Crítica sobre o filme "Nascido Para Matar":

Jorge Saldanha
Nascido Para Matar Por Jorge Saldanha
| Data: 20/06/2009

Quando se fala em Guerra do Vietnã no cinema, uma "Santíssima Trindade" de filmes vem de imediato à cabeça: APOCALYPSE NOW, de Francis Ford Coppola (1979), PLATOON, de Oliver Stone (1986) e este NASCIDO PARA MATAR (FULL METAL JACKET, 1987), de Stanley Kubrick. Dos três, considero o filme de Coppola o melhor disparado (principalmente em sua versão original, já que a "Redux" inclui uma subtrama que alonga demais o filme e pulveriza seu impacto), com o de Stone vindo em um honroso segundo lugar. O problema com a incursão bélica de Kubrick é que ela não tem o impacto das demais - em que pese muitos a considerarem outra das grandes obras-primas do diretor, ou até mesmo "o melhor filme de guerra já feito". Para mim ele é dos filmes mais fracos do diretor, que teve a louvável intenção de fazer um filme de guerra estilizado, focado no processo de transformação de jovens comuns em máquinas de matar. E essa linha é muito bem explorada na primeira metade do filme, sem dúvida a que mais vale a pena ser assistida.

No primeiro ato, que se passa em um campo de treinamento de fuzileiros nos EUA, o fio condutor é o personagem Gomer (Vincent D´Onofrio), um bonachão gorducho e "devagar", que é implacavelmente atormentado pelo instrutor, o Sargento Hartman (o ótimo R. Lee Ermey, em uma caracterização antológica). Os insultos politicamente incorretos de Hartman dirigidos aos recrutas são um show à parte - mais sadicamente engraçados, impossível. Nos treinamentos Gomer sempre fracassa, e ao seu colapso físico segue-se também o colapso mental, acelerado pela retaliação de seus colegas provocada pelos castigos do instrutor a todo o pelotão, em função dos erros dele. Após o desmoronamento de Gomer, narrado por Kubrick de forma similar ao enlouquecimento progressivo de Jack Torrance em O ILUMINADO (1980), entramos na segunda parte do filme, onde Joker (Matthew Modine), testemunha privilegiada da degradação de Gomer, busca fugir das atrocidades da guerra atuando como jornalista do exército. Porém ele acaba indo para a linha de frente com o pelotão de seu ex-colega de treinamento, Cowboy, que passa a ser dizimado por um franco-atirador vietnamita oculto nas ruínas da cidade de Hue.

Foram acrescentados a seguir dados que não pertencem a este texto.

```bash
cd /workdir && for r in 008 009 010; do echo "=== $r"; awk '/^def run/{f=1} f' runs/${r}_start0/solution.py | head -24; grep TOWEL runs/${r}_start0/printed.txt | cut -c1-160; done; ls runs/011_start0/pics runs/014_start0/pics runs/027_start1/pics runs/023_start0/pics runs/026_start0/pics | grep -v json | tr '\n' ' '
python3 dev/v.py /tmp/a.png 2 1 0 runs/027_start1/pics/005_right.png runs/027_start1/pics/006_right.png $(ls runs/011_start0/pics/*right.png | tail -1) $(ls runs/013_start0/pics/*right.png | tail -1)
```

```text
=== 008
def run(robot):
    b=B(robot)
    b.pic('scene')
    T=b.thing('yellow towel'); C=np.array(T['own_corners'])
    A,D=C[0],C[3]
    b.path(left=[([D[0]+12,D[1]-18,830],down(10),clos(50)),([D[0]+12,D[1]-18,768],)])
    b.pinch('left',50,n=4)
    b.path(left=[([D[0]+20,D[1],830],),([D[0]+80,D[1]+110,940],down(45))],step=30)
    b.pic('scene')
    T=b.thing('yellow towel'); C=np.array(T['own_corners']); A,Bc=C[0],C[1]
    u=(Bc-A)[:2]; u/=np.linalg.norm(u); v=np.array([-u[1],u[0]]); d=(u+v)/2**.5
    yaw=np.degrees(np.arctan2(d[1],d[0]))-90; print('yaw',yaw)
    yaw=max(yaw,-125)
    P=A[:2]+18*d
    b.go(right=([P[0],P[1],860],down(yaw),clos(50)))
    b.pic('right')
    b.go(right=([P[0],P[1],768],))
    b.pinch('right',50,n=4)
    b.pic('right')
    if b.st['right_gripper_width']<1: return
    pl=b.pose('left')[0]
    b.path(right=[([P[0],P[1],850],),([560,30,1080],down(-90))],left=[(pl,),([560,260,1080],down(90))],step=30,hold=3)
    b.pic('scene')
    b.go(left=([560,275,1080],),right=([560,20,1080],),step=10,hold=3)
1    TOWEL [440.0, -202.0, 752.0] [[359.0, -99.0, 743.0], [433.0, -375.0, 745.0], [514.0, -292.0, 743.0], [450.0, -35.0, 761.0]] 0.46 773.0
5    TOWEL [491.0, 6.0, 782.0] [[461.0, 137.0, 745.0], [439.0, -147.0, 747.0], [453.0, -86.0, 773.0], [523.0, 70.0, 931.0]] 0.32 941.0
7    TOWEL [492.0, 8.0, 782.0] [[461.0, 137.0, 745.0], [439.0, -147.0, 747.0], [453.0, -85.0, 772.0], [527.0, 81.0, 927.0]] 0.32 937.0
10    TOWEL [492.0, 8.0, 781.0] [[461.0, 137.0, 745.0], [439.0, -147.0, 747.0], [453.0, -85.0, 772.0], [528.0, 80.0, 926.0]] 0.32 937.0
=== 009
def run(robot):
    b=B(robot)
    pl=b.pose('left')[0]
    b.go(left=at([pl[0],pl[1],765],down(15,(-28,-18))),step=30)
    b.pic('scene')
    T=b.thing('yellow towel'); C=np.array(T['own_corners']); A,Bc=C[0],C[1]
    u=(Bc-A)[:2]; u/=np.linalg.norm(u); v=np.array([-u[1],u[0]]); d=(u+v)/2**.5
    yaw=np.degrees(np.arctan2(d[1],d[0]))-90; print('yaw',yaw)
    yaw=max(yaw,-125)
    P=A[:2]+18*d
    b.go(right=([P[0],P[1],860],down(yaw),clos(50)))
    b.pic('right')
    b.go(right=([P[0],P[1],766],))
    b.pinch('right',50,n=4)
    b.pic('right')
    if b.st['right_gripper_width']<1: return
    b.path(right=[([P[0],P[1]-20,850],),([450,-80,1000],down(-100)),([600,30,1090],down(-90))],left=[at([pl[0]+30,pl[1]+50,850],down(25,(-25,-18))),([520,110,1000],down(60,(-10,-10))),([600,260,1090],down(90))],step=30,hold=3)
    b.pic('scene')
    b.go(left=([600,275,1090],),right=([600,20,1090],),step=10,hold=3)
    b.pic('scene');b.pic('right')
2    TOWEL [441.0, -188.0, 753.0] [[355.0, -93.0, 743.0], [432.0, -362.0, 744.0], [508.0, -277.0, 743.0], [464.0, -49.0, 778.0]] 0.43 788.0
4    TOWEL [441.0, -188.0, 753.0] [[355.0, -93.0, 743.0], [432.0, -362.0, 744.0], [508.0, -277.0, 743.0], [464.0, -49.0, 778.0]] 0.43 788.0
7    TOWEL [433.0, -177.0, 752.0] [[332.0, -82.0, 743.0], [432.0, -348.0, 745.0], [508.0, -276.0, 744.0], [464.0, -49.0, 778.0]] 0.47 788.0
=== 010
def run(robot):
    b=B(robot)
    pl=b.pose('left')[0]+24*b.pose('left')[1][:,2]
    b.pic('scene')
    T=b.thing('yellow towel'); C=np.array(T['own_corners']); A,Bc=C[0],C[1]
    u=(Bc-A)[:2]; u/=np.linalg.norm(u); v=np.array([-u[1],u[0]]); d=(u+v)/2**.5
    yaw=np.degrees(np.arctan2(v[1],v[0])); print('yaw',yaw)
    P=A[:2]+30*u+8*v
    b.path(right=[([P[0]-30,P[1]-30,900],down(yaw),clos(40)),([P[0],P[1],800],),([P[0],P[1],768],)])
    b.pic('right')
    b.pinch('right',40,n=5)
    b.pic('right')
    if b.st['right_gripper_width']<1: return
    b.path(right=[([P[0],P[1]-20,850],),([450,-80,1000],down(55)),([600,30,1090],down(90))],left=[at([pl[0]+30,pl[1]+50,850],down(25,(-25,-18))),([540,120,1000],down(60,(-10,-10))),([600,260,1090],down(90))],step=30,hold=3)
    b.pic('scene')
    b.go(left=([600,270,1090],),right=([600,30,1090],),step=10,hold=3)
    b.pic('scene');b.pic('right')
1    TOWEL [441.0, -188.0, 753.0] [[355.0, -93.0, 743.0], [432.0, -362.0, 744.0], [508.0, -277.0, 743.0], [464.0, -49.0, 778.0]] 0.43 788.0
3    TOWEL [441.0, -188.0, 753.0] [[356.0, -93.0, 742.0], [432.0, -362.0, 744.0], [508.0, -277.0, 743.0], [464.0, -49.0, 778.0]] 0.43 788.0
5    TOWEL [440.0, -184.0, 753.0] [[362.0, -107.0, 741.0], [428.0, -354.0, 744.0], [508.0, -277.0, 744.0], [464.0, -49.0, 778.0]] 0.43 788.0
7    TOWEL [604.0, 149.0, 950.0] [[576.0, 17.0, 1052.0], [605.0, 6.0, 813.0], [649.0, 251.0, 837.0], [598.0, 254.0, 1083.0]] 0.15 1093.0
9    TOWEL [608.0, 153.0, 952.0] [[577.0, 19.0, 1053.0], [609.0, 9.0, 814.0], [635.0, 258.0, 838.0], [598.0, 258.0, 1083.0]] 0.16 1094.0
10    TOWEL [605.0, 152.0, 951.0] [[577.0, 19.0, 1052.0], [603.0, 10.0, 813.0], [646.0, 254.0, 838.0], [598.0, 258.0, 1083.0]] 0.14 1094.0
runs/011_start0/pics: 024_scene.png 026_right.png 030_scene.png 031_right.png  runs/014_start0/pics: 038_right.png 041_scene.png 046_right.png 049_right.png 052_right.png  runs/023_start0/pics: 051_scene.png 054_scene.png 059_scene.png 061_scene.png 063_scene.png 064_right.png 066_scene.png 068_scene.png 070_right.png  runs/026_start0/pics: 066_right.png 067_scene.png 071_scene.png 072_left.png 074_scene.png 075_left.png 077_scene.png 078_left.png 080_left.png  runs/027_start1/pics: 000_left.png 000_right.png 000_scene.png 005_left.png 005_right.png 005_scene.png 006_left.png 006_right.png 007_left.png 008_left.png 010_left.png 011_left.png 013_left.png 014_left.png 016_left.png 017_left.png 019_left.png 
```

O problema deste segundo segmento de NASCIDO PARA MATAR é que, após um primeiro ato soberbo, nele vemos apenas um filme de guerra padrão - mesmo contando com a perícia de Kubrick para tentar reafirmar os temas abordados inicialmente. O final, que seria a conclusão do inevitável processo de desumanização dos jovens soldados, carece da brutalidade e impacto necessários para tornar o filme o clássico que merecia ter sido. Ainda que vermos os jovens marchando e cantando a canção do Clube do Mickey provoque uma ironia à altura do talento de Kubrick. Outro senão é que, comparado à fantástica atuação de D´Onofrio, o desempenho de Modine, que teria de levar a segunda metade do filme nas costas, é para dizer o mínimo discreto, não gerando muita empatia com o espectador. De qualquer modo, NASCIDO PARA MATAR é um filme obrigatório para qualquer cinéfilo, já que faz parte da obra de um dos maiores cineastas da história. Nele facilmente notamos a genialidade de seu criador, que mesmo não tendo atingido todo seu potencial, ao final das contas criou um filme de guerra incomum e desafiador.